U.S. safety regulators have opened an evaluation into Waymo after Austin Independent School District police provided footage showing at least 19 incidents since the school year began of Waymo vehicles passing stopped school buses; AISD says Waymo has been cited 20 times and refused to halt operations. NHTSA's Dec. 3 letter focuses on Waymo’s ADS performance around stopped school buses and its compliance with traffic laws; Waymo says it deployed software updates by Nov. 17 that materially improved performance but AISD reported continued violations including a Dec. 1 incident. The probe and local enforcement actions create near-term regulatory and reputational risk for Waymo (and its parent/partners) as it tests expansion plans such as a reported 2026 Dallas rollout.

Analysis

Market structure: This incident favors incumbent human-driven ride services (UBER) and municipalities that can slow AV rollouts; expect a 6–12 month pause in aggressive robotaxi expansion that preserves driver-side pricing power and reduces near-term supply of driverless rides by an estimated 10–30% in affected metros. Alphabet/Waymo faces reduced optionality to scale in 2026 Dallas plans, increasing unit economics pressure versus prior models that assumed rapid expansion.
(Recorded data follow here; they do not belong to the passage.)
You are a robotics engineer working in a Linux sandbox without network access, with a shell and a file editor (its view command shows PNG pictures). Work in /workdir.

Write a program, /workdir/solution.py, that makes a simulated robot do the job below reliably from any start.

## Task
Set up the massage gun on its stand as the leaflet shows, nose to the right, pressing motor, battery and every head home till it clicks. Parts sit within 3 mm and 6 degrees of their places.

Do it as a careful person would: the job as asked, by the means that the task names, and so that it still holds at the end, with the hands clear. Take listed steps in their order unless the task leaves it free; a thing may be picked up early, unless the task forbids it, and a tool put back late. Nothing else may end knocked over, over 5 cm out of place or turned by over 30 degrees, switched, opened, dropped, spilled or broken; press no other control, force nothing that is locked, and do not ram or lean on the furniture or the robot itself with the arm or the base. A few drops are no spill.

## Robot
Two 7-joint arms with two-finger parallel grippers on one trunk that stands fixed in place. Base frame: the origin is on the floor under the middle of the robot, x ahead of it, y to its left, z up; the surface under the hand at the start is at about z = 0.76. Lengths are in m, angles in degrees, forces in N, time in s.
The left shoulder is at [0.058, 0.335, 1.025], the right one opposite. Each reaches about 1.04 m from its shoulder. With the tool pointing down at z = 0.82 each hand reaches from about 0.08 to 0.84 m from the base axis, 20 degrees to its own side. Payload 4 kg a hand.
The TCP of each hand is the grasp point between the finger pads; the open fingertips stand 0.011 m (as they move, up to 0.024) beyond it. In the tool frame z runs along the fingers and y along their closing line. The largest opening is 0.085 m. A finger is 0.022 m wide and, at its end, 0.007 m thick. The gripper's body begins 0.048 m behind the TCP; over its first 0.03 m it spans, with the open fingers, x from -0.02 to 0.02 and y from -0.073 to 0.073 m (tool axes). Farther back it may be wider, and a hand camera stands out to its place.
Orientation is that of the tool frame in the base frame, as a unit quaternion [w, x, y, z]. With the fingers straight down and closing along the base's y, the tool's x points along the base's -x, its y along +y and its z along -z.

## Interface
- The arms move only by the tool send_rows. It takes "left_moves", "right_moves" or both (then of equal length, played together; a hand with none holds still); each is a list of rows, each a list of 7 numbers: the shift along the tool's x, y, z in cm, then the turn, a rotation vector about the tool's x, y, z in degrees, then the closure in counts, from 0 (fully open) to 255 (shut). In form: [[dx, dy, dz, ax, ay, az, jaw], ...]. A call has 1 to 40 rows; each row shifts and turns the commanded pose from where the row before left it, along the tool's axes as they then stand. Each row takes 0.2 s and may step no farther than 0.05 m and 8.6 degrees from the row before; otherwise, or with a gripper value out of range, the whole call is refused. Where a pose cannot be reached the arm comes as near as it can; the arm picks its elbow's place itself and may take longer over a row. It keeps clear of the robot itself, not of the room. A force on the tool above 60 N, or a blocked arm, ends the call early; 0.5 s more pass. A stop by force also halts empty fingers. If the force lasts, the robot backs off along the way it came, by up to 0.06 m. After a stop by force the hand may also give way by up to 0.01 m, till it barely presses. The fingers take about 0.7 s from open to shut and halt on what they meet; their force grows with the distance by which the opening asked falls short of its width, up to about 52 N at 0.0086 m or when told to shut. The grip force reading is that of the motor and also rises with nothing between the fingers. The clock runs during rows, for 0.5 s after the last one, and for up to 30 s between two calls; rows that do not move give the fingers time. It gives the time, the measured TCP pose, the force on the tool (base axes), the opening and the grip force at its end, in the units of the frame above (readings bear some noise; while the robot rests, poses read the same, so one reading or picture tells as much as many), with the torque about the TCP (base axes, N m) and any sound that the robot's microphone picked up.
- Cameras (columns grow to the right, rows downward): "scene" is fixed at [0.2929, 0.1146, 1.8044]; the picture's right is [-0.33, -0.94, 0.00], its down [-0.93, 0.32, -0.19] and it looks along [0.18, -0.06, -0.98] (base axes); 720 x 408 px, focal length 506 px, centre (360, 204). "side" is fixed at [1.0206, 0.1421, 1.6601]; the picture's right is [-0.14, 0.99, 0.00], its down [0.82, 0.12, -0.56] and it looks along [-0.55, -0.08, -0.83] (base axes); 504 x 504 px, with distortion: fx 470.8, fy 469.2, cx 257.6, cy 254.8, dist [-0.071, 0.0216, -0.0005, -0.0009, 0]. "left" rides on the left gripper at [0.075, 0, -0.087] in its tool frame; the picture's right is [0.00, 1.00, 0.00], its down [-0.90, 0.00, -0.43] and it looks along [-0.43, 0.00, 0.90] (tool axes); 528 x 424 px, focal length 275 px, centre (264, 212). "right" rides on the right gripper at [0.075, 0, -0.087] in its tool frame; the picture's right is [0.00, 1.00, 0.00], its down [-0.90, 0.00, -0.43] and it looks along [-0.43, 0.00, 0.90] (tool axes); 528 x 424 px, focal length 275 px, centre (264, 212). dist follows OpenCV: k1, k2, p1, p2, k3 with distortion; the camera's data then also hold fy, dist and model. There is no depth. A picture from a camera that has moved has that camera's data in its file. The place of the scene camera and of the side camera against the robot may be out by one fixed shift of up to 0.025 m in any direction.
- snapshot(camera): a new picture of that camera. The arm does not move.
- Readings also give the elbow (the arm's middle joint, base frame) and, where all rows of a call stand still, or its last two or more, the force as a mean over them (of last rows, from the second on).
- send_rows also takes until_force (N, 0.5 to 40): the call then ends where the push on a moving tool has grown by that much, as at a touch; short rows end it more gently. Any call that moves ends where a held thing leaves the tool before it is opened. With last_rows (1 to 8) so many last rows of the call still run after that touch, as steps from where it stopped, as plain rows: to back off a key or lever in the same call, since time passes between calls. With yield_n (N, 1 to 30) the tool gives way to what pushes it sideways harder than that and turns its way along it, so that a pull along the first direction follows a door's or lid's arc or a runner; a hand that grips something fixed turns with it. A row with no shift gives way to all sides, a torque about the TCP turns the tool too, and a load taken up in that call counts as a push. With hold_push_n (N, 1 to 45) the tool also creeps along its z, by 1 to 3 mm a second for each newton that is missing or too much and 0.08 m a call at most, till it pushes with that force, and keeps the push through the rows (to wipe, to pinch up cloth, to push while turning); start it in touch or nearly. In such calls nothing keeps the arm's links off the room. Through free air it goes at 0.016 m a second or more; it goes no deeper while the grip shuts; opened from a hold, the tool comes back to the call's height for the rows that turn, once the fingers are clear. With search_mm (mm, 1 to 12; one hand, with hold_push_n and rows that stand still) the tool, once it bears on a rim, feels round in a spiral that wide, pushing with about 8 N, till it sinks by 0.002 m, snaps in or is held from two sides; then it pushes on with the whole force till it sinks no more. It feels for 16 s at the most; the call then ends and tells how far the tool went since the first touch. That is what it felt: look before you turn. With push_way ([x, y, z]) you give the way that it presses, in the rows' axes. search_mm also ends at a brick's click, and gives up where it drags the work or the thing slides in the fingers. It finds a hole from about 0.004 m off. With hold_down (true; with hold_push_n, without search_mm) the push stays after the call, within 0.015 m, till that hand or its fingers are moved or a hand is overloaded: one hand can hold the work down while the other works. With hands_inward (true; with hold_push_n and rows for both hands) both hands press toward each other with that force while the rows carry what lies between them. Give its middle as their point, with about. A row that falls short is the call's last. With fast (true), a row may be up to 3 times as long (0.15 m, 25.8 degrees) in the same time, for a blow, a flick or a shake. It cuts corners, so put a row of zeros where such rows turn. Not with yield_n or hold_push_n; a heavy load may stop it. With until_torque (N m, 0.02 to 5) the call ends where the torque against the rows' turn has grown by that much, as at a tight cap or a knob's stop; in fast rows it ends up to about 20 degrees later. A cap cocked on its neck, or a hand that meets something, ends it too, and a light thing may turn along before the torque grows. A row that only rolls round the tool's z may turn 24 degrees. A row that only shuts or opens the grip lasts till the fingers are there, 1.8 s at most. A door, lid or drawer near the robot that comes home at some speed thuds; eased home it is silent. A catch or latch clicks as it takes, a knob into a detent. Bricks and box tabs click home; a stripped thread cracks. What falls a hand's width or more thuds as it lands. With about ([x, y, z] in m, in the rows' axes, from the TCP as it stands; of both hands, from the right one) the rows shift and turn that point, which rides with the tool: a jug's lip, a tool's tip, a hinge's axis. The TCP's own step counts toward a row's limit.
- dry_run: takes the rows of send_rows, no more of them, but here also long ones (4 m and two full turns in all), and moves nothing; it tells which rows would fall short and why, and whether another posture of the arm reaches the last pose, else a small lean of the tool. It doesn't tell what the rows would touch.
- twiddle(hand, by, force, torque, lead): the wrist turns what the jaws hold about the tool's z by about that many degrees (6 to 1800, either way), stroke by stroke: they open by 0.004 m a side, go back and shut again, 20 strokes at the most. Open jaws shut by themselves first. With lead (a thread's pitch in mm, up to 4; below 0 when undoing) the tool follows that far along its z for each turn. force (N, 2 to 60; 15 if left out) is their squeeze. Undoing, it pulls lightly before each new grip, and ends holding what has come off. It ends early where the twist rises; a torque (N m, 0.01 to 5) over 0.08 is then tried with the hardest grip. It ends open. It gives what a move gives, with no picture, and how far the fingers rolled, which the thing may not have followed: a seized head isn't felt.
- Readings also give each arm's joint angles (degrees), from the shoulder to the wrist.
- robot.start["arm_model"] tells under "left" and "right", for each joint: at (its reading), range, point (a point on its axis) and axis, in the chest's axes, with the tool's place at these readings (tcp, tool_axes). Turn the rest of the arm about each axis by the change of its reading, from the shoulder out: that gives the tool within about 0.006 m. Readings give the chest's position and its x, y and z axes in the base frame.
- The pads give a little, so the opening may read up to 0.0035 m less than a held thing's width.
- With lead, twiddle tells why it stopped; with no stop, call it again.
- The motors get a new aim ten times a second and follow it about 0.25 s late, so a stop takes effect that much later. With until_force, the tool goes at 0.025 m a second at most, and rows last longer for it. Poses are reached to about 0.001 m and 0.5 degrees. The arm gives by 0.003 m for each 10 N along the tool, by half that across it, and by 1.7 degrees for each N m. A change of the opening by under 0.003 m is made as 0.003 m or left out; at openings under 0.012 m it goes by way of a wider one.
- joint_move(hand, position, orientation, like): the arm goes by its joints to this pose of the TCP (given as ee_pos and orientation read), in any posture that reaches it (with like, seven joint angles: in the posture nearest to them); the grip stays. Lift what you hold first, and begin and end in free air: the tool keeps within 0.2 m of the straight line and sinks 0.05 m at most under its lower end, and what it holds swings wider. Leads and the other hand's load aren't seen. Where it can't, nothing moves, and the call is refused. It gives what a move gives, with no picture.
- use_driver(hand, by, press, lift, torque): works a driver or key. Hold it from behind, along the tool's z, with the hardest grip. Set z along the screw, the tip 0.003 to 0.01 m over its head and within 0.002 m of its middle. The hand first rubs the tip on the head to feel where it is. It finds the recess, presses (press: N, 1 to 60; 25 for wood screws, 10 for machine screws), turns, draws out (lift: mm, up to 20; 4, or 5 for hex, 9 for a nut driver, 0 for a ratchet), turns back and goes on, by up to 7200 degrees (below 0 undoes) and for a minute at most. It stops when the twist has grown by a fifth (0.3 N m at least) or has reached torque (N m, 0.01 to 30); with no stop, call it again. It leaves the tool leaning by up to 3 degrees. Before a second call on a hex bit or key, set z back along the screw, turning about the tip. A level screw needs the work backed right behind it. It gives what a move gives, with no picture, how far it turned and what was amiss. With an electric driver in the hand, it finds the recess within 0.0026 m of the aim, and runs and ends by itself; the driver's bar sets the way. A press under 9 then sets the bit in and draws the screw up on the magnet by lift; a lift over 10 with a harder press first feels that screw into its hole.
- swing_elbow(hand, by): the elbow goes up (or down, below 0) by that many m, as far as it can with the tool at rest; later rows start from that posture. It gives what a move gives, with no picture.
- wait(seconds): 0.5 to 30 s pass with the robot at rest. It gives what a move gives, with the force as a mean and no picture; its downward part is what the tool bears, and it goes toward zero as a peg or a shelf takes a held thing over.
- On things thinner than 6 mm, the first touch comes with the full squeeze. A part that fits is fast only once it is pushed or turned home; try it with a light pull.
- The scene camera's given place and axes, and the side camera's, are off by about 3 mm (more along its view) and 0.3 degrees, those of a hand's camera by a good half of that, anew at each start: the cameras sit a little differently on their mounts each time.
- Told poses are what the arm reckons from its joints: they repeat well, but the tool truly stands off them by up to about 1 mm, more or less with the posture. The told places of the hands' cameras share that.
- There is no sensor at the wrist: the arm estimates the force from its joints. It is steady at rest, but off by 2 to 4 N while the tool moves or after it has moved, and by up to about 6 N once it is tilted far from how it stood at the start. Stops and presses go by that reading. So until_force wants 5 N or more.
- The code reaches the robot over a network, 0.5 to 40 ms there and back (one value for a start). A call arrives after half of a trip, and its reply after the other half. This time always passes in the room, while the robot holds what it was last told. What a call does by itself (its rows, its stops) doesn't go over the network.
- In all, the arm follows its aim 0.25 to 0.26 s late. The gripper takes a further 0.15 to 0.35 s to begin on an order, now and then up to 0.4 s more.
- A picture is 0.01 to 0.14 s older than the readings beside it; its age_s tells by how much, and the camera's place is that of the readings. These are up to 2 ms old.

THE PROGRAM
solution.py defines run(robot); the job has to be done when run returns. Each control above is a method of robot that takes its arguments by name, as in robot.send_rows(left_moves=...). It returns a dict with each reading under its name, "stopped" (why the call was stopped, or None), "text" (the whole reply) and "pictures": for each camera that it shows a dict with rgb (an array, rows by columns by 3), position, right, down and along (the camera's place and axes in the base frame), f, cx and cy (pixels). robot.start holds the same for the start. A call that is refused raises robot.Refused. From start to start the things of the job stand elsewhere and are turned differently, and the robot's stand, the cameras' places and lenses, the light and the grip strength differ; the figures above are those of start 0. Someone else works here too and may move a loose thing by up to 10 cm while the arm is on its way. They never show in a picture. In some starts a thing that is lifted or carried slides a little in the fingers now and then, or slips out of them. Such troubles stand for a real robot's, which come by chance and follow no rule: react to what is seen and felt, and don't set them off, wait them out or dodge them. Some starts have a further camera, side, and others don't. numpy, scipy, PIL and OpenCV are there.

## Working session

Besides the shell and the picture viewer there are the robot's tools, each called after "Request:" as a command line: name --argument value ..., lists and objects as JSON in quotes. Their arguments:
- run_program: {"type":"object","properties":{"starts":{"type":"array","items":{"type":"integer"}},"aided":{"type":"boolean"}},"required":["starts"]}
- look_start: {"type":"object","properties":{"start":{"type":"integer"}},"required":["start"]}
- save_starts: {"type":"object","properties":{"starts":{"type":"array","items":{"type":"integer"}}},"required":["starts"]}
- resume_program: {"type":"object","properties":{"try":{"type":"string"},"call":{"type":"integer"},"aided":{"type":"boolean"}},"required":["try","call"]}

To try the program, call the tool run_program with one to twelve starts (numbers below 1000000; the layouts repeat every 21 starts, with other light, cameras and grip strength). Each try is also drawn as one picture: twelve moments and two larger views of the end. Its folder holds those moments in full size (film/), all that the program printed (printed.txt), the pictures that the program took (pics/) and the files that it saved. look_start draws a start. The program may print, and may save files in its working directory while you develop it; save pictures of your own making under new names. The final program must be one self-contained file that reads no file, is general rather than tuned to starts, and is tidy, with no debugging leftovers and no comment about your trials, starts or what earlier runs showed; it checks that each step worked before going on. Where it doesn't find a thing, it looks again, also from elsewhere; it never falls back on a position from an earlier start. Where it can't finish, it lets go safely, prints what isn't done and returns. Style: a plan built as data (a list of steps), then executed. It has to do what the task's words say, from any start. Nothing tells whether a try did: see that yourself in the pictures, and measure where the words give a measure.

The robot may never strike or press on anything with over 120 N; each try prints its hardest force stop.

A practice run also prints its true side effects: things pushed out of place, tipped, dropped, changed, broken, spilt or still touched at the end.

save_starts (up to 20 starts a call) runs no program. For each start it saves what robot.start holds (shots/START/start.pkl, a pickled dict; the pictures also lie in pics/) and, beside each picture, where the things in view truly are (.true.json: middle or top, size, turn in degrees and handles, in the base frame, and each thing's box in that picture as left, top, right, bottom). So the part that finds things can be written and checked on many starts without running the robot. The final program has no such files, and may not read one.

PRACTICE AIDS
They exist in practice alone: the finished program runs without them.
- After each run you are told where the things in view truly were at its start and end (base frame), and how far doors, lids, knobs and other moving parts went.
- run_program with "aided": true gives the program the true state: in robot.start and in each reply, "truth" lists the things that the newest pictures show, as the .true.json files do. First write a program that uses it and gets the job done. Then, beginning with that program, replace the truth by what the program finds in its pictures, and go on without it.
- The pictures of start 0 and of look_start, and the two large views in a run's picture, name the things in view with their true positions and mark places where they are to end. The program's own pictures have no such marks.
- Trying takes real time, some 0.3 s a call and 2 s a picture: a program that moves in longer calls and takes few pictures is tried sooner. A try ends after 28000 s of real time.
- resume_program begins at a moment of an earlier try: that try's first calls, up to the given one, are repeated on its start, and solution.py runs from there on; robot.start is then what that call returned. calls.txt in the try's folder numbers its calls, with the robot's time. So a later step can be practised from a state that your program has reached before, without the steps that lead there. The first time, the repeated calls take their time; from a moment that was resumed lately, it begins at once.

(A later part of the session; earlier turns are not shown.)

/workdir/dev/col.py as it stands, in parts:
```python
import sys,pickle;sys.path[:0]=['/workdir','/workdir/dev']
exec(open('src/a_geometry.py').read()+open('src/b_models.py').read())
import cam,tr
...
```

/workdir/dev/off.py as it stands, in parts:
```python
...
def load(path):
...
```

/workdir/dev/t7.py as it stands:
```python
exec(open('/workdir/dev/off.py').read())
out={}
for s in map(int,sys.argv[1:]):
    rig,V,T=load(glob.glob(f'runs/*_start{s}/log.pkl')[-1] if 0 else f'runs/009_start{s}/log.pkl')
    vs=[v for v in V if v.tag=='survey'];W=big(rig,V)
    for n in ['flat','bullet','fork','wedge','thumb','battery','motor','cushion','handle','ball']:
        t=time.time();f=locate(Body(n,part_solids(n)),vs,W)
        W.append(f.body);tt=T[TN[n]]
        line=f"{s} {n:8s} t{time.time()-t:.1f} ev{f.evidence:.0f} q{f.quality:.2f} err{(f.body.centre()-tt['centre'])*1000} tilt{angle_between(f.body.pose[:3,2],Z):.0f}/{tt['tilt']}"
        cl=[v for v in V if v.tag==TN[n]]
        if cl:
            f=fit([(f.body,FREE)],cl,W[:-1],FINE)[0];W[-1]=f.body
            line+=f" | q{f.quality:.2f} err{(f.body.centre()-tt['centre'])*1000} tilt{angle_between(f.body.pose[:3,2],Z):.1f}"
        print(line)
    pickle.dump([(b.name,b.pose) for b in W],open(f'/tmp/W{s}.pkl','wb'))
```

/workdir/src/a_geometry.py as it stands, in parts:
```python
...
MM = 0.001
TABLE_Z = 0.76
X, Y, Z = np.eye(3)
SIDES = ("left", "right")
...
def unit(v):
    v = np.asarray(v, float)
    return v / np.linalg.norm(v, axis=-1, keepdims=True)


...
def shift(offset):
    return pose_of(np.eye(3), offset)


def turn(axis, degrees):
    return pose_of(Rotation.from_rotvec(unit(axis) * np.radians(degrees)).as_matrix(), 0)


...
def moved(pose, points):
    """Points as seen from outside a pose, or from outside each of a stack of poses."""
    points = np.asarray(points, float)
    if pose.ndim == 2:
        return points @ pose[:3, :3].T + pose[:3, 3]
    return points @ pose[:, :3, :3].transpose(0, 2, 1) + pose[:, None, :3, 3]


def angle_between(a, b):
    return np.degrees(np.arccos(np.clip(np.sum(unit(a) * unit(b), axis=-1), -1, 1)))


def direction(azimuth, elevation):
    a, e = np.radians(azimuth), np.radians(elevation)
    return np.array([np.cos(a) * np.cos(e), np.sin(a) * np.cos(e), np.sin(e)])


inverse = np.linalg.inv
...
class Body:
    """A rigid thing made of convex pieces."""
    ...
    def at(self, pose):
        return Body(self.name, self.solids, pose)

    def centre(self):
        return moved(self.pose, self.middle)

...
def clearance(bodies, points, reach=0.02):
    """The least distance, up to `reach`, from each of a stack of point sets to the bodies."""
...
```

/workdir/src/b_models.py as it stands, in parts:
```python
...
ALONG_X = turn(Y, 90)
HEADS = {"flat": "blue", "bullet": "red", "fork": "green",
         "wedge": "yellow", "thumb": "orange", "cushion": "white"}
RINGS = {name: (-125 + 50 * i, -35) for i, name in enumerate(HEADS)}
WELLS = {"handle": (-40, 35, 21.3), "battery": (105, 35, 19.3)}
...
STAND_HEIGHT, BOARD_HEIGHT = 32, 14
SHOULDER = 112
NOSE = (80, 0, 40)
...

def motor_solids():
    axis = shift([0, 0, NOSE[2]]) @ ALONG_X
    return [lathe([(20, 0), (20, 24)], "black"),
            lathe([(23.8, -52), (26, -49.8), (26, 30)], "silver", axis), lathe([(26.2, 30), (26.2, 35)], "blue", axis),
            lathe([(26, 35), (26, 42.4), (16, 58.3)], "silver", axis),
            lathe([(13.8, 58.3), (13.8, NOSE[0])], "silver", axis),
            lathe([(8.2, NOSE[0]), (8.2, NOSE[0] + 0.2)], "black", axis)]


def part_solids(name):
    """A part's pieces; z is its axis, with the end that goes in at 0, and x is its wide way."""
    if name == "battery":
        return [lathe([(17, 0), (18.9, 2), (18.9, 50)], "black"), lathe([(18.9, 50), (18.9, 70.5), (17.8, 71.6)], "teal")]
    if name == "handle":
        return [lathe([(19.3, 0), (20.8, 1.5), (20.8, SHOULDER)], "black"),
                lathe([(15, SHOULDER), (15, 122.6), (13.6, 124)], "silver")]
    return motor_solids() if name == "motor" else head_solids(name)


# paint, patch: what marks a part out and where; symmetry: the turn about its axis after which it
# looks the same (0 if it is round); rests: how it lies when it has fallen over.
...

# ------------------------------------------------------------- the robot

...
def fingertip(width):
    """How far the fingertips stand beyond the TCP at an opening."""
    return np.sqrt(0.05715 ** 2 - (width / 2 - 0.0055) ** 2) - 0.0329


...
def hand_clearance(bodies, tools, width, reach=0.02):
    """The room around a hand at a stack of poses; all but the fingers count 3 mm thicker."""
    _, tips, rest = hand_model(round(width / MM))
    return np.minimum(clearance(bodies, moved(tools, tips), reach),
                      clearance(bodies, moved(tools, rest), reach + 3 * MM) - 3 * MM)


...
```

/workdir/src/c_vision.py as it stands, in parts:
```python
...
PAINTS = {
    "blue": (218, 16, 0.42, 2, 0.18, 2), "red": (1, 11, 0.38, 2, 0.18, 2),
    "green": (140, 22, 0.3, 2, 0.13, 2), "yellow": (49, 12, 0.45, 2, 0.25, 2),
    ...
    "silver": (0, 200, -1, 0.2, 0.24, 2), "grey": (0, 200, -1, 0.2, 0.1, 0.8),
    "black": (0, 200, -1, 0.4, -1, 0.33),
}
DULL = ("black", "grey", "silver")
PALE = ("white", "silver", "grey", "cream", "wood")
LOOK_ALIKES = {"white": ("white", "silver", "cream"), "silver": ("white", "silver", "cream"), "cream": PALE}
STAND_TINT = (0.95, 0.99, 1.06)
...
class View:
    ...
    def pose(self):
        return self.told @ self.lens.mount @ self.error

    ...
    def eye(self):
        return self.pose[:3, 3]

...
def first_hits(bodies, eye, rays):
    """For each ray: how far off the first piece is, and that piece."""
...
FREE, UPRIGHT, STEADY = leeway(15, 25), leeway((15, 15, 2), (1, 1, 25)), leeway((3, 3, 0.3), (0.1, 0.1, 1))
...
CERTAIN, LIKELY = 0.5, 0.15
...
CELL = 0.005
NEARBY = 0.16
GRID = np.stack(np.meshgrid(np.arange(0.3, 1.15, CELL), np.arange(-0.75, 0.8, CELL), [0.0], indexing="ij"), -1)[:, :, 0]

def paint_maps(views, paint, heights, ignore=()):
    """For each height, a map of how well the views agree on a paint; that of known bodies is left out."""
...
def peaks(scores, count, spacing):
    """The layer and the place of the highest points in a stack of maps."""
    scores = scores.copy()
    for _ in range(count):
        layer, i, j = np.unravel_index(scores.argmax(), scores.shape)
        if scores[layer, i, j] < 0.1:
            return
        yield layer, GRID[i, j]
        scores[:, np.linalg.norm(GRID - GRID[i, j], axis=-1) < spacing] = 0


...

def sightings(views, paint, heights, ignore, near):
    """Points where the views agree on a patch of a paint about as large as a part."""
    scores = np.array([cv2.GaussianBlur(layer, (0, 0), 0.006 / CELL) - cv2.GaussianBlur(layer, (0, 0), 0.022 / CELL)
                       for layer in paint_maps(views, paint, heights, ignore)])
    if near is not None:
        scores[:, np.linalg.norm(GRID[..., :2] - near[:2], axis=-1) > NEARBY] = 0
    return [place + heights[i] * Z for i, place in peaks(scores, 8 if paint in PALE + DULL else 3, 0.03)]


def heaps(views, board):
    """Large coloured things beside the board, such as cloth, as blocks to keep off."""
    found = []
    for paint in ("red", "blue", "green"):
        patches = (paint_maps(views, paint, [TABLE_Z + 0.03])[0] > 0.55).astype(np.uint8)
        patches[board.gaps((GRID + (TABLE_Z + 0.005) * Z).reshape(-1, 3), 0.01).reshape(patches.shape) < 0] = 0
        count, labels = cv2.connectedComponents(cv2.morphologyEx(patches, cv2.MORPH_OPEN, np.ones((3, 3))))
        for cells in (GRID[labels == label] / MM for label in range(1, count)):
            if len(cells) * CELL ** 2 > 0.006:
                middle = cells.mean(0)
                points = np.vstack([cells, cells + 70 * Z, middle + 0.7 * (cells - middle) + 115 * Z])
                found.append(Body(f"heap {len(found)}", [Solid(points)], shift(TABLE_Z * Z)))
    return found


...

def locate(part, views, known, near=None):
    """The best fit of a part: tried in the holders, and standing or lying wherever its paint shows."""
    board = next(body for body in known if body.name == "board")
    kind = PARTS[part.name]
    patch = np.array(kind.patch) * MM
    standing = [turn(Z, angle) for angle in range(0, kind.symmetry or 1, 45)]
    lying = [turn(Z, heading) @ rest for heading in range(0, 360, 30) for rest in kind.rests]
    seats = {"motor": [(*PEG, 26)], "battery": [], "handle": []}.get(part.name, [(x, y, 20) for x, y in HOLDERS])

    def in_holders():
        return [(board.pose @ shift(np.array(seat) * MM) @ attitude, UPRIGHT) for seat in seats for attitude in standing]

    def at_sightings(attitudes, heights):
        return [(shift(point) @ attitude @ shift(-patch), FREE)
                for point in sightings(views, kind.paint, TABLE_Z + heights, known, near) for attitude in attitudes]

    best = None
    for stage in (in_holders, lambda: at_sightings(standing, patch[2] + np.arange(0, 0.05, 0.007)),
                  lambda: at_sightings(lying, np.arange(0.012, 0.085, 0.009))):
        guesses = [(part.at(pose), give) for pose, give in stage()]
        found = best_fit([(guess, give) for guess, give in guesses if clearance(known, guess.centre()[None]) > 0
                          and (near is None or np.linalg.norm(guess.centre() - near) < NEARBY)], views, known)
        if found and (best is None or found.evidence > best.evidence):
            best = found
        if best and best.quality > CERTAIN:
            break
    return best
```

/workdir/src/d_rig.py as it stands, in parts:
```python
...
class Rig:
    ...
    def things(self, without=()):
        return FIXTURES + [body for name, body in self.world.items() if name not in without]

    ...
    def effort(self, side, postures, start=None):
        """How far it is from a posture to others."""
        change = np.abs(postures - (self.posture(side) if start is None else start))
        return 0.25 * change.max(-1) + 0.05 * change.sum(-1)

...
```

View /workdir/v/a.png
Risk assessment: Tail risks include a fatality or formal NHTSA order that forces a temporary fleet grounding and a recall-driven cash/repair bill in the low hundreds of millions (>$250M) and reputational damage that could push discount rates up by 200–300bps for AV assets. Immediate impact (days): headlines and elevated implied volatility for GOOG; short-term (weeks–months): investigation outcomes, potential fines; long-term (quarters–years): slower adoption, higher insurance costs, supplier revenue compression. Trade implications: Tactical trades favor modest long exposure to UBER (ride-hailing demand capture) and hedges on Alphabet (GOOGL) via defined-risk put spreads 1–3 month tenor; reduce cyclicals tied purely to AV volume (LIDAR suppliers LAZR, MBLY) by ~20–30%. Use a 60–40 pair (long UBER / short GOOGL) sized 1–2% NAV to express relative thesis and buy protection if NHTSA escalates within 30–90 days. Contrarian angles: Consensus underestimates that higher compliance costs actually raise barriers to entry, advantaging deep-pocket players (Alphabet, legacy OEMs) over startups — if NHTSA ends probe without sanctions in 3 months, GOOGL could mean-revert. Historical parallels: Tesla Autopilot headlines caused short-term selloffs but longer-term product differentiation; therefore keep positions size-limited and event-driven with clear stop-loss thresholds.